NEW YORK, NY.- FAME is the title of the summer photographic presentation at
Throckmorton Fine Art in New York. Choosing to show portraits of celebrated individuals, Kraige Block, Executive Director of Throckmorton Fine Art, says, Portraiture has a lengthy, rich and diverse history in art. In our era portraits of the famous have a pleasant association: they are familiar and frequently serve as cultural and temporal markers.
Photographic portraits, however, can be enigmatic, showing recognized faces but only hinting at complex personalities and the quixotic flow of fortune and tragedy.
In our summer exhibition we have made an effort to exhibit images that are not well known and some have, in fact, never been printed or publicly shown before, in a bid to add something unexpected to what is otherwise familiar.
45 vintage portraits have been chosen by Block.
The portraits we show represent a wide swatch of those ordained famous and include royalty, political leaders, actors and actresses, and artists, musicians and writers. We are also offering self-portraits by a number of accomplished fine art photographers as well as the work of several fashion photographers and photo-journalists.

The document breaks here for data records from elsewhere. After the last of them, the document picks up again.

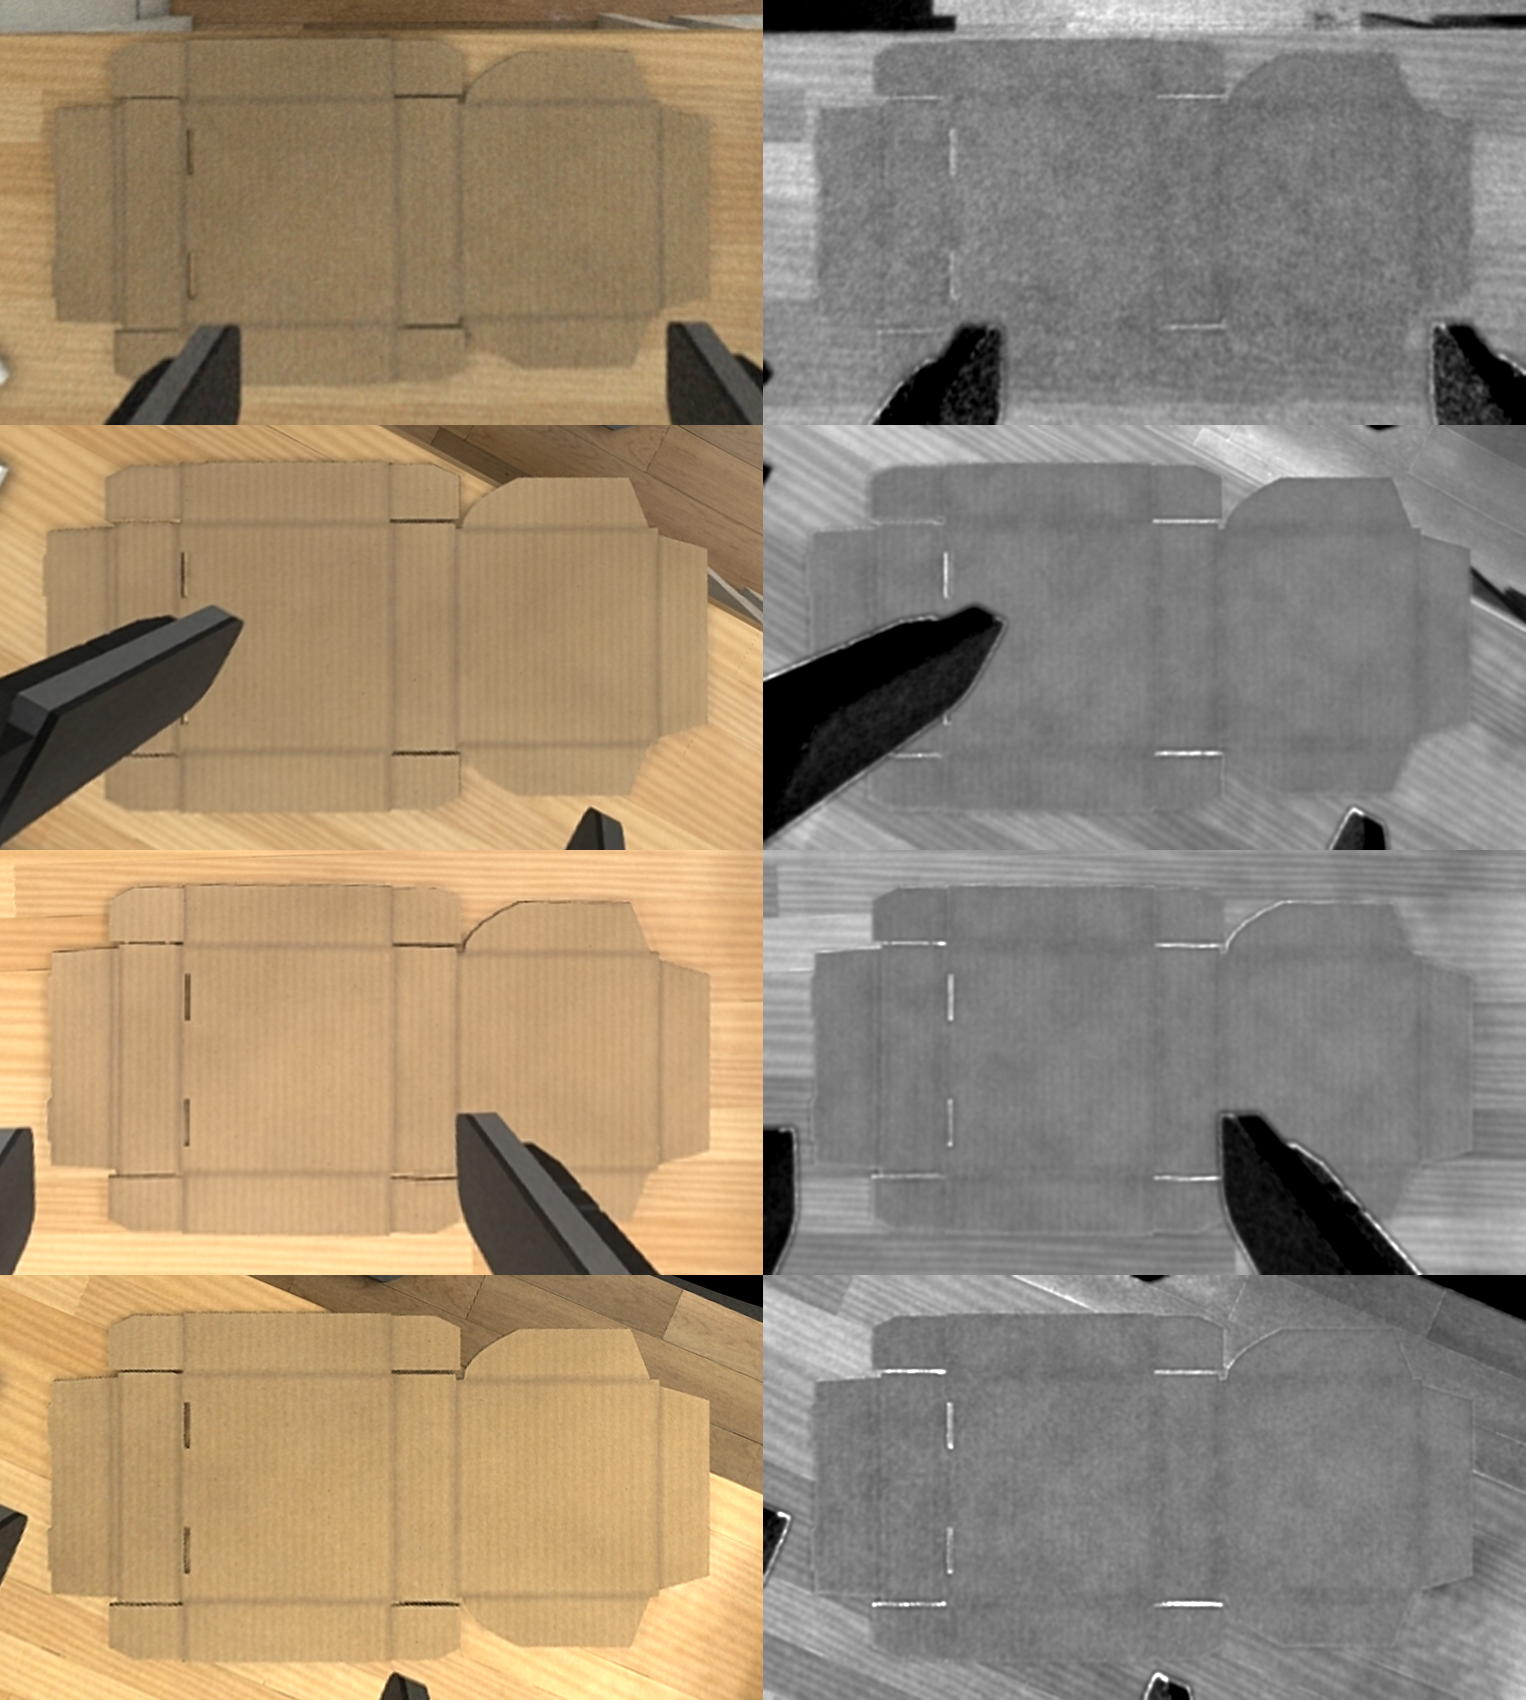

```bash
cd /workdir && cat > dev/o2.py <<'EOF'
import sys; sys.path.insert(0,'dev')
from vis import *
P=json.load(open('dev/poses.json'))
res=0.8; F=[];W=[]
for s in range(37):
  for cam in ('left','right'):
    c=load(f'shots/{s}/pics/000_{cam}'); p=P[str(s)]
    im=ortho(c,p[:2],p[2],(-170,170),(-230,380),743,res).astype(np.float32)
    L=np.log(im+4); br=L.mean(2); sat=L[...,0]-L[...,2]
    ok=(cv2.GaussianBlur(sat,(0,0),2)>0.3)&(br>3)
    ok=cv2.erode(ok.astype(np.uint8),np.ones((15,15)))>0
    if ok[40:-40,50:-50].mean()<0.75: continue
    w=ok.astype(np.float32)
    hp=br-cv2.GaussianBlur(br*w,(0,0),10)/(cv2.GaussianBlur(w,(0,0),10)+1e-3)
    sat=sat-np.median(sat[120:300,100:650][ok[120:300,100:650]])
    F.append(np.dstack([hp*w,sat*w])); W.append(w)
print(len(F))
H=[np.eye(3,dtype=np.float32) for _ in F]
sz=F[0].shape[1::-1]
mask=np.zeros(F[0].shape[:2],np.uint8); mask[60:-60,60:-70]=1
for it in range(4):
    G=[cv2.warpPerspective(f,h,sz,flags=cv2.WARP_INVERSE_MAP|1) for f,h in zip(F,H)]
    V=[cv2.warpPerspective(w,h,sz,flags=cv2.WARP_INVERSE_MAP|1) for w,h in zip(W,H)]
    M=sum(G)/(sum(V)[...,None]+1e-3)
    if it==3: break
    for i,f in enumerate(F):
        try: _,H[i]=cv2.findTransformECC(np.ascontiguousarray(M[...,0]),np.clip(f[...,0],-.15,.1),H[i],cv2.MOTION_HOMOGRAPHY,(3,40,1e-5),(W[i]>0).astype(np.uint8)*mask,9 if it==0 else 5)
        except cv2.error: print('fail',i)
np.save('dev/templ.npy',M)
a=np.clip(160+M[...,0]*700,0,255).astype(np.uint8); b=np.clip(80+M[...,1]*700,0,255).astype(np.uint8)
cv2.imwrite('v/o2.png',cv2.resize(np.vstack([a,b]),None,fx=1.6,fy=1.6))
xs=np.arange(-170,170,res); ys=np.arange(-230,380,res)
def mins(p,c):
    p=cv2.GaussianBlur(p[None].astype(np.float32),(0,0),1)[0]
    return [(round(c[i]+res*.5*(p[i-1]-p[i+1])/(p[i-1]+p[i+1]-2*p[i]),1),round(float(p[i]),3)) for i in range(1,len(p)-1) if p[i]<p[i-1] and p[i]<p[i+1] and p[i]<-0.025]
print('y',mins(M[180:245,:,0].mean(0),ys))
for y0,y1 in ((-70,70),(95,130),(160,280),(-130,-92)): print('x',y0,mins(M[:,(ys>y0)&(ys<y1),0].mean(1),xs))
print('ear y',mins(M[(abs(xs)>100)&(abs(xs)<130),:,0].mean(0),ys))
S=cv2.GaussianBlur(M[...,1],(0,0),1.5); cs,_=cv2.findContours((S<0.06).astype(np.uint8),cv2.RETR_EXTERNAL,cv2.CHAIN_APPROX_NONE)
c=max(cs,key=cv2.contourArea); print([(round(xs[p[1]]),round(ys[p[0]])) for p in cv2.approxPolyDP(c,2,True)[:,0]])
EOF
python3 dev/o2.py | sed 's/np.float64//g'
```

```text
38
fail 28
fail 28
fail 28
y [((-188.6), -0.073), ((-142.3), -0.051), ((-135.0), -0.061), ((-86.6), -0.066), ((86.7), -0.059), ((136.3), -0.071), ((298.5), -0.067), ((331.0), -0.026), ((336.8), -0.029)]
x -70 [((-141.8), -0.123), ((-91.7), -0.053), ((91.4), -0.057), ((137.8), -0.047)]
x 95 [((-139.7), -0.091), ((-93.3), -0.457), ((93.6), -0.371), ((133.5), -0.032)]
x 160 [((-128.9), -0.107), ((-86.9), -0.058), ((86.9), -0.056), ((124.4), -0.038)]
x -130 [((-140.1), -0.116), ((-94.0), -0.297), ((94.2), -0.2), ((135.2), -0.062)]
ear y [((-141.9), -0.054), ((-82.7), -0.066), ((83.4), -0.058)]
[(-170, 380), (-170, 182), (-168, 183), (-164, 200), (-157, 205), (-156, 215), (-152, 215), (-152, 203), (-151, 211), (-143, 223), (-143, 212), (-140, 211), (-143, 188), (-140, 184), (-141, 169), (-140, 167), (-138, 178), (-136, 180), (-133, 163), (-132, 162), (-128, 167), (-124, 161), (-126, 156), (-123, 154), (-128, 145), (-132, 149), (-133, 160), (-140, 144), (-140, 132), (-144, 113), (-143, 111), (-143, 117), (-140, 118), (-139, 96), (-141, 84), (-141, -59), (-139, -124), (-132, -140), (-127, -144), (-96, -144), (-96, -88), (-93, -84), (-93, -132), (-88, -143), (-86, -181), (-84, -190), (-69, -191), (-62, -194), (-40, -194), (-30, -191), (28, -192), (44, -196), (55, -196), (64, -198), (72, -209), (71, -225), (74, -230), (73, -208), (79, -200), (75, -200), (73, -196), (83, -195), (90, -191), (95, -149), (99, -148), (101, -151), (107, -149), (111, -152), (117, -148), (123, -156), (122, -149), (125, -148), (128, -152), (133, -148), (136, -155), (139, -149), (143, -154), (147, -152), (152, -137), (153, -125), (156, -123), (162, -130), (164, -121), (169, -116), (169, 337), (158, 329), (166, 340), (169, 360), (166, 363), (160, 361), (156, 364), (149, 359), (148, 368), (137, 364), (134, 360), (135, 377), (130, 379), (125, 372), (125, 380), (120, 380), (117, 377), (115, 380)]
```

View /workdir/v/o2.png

The FAME exhibition at Throckmorton Fine Art this summer includes portraits that range from an 1858 image of Abraham Lincoln by Matthew Brady, to a 1930s portrait of Marlene Dietrich by Cecil Beaton, one of many 20th century film legends immortalized in this show. Others include Ray Schatts poignant image of James Dean, Kirk Douglas and Yul Brynner portraits by George Platt Lynes, a 1940s portraits of Frida Kahlo by Manuel Alvarez Bravo and an image of Salma Hayek channeling Frida Kahlo by Ruven Afanador. Visitors to the show will also see Gandhis portrait by Margaret Bourke White, and a 1961 image of Jacqueline Kennedy by Eve Arnold, as well as a 1999 portrait of Liza Minelli by Ruven Afanador.
We are delighted that other celebrated individuals making an appearance at our show include the Duke and Duchess of Windsor, Theodore Roosevelt, D.H. Lawrence, Pablo Neruda, Pablo Picasso, Marilyn Monroe, the Beatles, the Dalai Lama, and Jean Michel Basquiat, with his cat.
This exhibit will serve as a testament to many of those who society has idolized over the past century. The exhibit will also offer, though, a window into the wide range of formats photographers have employed to capture the likeness of celebrated individuals.